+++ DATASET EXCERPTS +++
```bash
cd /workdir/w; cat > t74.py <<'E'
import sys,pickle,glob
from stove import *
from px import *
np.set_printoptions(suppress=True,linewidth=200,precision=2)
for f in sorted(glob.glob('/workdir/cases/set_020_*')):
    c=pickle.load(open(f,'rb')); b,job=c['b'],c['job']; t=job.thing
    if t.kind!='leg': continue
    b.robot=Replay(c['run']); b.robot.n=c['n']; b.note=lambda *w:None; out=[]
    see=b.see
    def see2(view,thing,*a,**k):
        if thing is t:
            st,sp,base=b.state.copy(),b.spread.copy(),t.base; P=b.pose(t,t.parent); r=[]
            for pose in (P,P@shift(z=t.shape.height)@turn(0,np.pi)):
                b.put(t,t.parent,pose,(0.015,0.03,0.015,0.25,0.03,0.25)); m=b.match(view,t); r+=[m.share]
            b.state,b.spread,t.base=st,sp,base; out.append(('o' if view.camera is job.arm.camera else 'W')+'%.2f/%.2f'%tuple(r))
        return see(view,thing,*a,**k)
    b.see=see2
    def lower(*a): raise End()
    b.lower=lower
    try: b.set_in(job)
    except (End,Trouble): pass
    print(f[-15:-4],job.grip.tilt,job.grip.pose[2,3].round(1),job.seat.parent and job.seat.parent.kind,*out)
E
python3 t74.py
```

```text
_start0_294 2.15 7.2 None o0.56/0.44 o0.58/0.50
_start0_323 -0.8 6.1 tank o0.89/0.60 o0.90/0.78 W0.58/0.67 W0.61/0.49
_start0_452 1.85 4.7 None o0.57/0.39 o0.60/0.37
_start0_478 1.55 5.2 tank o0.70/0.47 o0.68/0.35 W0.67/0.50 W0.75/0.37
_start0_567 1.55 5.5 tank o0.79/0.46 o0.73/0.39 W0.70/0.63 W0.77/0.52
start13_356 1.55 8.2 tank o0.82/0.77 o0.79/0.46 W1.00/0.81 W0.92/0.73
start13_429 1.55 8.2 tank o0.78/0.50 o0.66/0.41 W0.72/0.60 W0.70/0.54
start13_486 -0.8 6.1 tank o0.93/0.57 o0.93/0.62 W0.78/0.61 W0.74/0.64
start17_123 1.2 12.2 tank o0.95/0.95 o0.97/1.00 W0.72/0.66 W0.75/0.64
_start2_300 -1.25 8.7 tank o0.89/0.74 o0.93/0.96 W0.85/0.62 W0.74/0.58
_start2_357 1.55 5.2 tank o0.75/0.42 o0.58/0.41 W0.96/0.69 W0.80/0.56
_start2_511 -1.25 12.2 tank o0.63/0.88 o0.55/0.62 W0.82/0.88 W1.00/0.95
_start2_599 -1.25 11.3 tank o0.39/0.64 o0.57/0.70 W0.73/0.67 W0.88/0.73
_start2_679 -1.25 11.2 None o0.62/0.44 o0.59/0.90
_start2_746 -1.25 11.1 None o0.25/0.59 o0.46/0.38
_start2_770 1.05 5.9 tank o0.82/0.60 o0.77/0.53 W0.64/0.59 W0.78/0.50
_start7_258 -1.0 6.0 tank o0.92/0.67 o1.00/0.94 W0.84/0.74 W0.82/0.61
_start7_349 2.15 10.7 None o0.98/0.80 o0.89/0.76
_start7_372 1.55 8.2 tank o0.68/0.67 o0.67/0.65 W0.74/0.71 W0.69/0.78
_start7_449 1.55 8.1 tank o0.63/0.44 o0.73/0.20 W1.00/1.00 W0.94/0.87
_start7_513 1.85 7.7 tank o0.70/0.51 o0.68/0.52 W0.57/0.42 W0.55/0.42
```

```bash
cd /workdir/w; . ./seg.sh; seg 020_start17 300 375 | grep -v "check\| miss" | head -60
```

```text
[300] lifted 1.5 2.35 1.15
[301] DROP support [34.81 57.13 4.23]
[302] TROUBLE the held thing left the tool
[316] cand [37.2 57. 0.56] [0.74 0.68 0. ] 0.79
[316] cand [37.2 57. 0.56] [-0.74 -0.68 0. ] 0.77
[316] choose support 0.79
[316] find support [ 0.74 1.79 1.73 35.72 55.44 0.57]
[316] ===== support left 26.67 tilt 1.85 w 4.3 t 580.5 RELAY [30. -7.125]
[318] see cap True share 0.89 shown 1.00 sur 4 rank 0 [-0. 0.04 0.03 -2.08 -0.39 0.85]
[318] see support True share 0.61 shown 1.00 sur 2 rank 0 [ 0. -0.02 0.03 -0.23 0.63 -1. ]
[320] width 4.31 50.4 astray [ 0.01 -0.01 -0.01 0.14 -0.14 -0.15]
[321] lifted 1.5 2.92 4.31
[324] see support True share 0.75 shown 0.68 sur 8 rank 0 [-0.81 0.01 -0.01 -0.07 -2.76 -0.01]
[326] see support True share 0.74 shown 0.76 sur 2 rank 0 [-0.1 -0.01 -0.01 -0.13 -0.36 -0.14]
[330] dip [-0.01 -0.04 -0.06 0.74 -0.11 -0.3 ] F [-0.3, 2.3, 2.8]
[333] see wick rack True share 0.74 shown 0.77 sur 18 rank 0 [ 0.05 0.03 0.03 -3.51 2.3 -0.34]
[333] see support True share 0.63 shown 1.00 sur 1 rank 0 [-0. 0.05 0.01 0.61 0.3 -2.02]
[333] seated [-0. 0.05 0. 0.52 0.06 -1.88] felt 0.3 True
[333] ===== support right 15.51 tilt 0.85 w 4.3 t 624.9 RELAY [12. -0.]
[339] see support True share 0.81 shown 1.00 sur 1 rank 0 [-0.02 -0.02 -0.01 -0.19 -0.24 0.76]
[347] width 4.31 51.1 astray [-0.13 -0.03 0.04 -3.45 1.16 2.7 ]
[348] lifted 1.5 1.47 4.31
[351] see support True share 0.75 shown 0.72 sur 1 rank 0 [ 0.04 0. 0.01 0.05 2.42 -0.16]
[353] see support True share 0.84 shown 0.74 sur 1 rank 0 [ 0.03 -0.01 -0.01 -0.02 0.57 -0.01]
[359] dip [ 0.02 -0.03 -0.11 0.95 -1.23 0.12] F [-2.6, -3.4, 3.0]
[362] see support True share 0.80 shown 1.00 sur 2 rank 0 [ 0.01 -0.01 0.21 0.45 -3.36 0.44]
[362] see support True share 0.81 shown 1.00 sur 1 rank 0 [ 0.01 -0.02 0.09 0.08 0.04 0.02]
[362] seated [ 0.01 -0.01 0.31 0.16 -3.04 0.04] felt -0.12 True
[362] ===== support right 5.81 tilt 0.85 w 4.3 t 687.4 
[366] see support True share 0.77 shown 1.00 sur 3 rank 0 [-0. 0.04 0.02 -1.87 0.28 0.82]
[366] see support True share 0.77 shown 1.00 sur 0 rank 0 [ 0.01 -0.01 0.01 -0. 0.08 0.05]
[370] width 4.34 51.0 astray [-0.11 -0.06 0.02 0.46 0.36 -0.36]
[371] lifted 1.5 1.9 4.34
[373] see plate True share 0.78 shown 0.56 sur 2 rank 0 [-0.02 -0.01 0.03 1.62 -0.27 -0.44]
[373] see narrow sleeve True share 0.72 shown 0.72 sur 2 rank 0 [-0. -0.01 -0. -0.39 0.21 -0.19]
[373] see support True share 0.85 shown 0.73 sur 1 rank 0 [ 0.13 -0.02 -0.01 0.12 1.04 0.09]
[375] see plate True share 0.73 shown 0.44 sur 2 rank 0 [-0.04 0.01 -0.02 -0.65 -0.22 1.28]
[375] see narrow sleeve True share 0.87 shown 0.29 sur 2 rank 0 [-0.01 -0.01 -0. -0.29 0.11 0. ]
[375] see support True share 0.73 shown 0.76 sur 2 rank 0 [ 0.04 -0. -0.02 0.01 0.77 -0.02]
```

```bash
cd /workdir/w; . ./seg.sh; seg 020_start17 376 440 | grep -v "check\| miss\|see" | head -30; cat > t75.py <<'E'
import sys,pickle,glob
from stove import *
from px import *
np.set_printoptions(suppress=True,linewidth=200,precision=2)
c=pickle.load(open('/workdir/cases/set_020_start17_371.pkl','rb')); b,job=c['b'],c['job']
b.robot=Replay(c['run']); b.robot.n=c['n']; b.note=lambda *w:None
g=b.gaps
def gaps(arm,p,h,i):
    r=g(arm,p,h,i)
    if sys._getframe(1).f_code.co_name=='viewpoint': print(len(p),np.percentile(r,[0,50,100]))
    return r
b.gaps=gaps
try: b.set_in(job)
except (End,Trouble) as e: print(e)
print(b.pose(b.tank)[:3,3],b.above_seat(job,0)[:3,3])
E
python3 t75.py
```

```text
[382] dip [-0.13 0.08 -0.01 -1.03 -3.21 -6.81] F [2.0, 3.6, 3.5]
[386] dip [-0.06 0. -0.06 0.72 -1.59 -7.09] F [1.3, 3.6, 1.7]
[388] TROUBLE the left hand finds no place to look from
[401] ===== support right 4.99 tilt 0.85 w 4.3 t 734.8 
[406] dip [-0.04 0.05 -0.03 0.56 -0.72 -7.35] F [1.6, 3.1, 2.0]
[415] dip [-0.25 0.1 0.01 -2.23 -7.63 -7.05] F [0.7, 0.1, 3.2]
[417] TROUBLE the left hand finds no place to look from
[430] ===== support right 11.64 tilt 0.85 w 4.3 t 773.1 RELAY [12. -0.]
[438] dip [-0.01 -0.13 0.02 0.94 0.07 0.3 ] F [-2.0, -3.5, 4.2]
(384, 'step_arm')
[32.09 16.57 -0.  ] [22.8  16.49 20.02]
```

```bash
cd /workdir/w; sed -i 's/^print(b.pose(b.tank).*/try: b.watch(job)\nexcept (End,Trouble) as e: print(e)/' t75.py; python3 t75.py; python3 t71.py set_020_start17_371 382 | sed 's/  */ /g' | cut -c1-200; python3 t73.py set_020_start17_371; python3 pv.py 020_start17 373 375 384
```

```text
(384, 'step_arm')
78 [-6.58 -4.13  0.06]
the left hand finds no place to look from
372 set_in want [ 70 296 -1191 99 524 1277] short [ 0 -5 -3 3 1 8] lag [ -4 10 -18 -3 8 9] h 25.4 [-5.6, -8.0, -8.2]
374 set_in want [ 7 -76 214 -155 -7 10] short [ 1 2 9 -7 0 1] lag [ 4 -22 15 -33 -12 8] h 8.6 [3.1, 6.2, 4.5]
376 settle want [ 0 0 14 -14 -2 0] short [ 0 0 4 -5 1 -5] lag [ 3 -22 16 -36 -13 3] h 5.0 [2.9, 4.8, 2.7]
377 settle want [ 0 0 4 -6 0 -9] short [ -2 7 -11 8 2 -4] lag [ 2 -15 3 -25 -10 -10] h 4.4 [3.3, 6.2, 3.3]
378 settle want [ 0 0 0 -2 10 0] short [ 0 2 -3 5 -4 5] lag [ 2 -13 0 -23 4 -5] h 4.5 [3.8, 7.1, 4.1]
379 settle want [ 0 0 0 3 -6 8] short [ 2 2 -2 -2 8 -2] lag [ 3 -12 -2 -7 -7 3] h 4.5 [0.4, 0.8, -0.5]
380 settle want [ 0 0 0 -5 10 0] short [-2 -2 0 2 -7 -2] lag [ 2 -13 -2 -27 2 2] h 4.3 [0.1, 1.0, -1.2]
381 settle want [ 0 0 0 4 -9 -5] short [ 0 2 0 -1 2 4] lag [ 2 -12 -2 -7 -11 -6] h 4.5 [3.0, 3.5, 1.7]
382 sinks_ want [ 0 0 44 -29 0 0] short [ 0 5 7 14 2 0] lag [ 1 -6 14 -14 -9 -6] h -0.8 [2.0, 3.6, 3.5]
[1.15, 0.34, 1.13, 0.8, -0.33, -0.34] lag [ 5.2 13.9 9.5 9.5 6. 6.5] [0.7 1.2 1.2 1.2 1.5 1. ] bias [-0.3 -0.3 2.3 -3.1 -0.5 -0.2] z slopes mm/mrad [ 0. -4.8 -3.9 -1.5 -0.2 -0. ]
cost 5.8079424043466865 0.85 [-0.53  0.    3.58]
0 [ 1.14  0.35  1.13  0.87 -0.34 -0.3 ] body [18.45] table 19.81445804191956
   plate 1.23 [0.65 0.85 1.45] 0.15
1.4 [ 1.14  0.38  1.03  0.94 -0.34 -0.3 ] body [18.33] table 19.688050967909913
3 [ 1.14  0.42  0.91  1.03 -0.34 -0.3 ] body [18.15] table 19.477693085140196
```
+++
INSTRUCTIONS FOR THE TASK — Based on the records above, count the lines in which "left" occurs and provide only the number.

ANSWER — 5